August 13, 2008
Could The Detroit Three Become The Detroit Two?
Analysis:
"Bankruptcy is not an option." is quickly followed by: "because we sell a consumer product, and people won't buy cars if they don't think we'll be around to service them or supply replacement parts."
That's a legitimate concern. But a more persuasive reason to believe that GM, Ford and Chrysler will avert Chapter 11 bankruptcy is the fallout that would decimate its component suppliers and spread chaos throughout the U.S. industrial base.
Think of it as nuclear winter.
That may sound stark, but the prospect of of an auto industry meltdown is actually a fairly routine topic of conversation among automotive analysts. That kind of talk is what happens when Ford reports an $8.7 billion, second-quarter loss, only to be dwarfed by GM's $15.5 billion collapse in the same period.
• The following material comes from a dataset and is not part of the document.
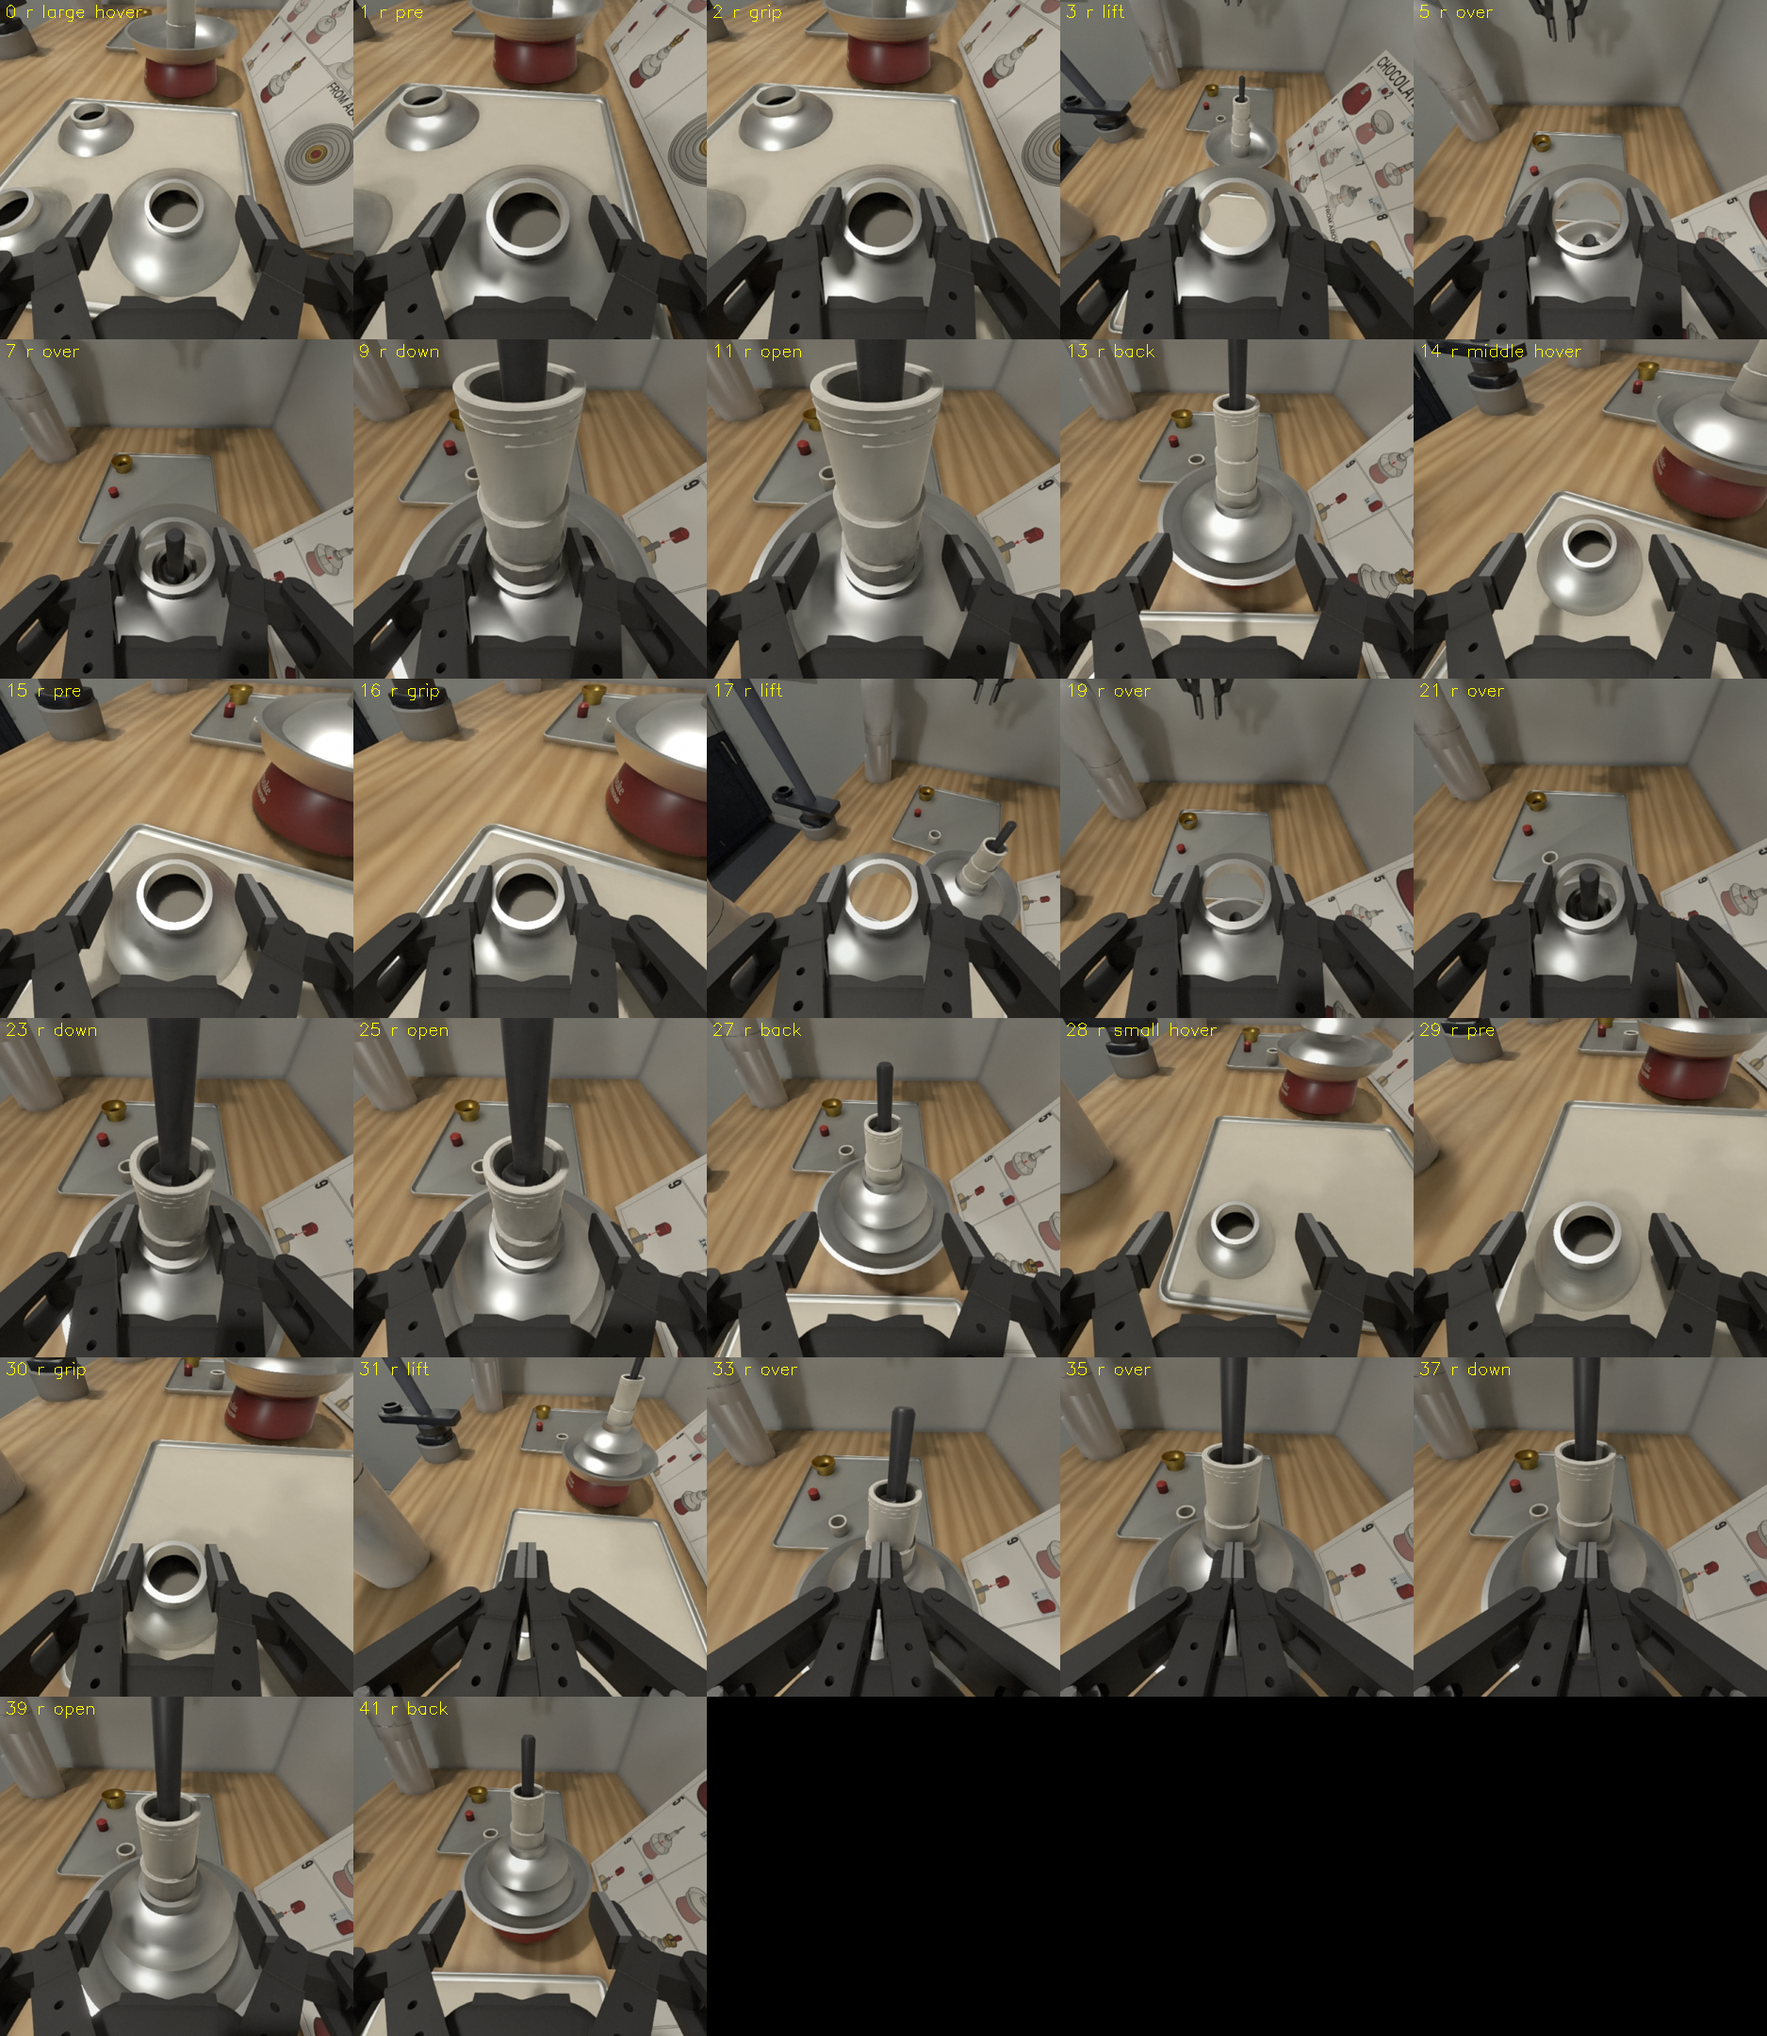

Think about the catastrophic impact on Metro Detroit if GM, Ford, or even the smaller Chrysler stopped paying for steel, for tires, for toilet paper. We're talking billions and billions of dollars.
Within 90 or 120 days, vehicle output would grind to a halt. Auto suppliers are operating on a shoestring. They have no surplus cash, no safety net that would allow them to keep supplying a bankrupt automaker if they don't get paid.
The impact would spread like wildfire across the entire economy.
That's why, no matter how much Wall Street and Washington D.C. belittle Detroit's auto companies, they will bail Detroit out if they must-just as financial basket cases Bear Sterns, Fannie Mae and Freddie Mac have been recently propped up by government intervention.
Thus, Detroit's message to Washington that they need help with "access to capital." Translation: low cost loans, assisted by either rate subsidies or loan payback guarantees.
Yes, many lawmakers and free-market purists will yelp and squeal that Detroit's management and labor unions created this mess and don't deserve a rescue. But the fallout from a major auto company failure is too grim to contemplate.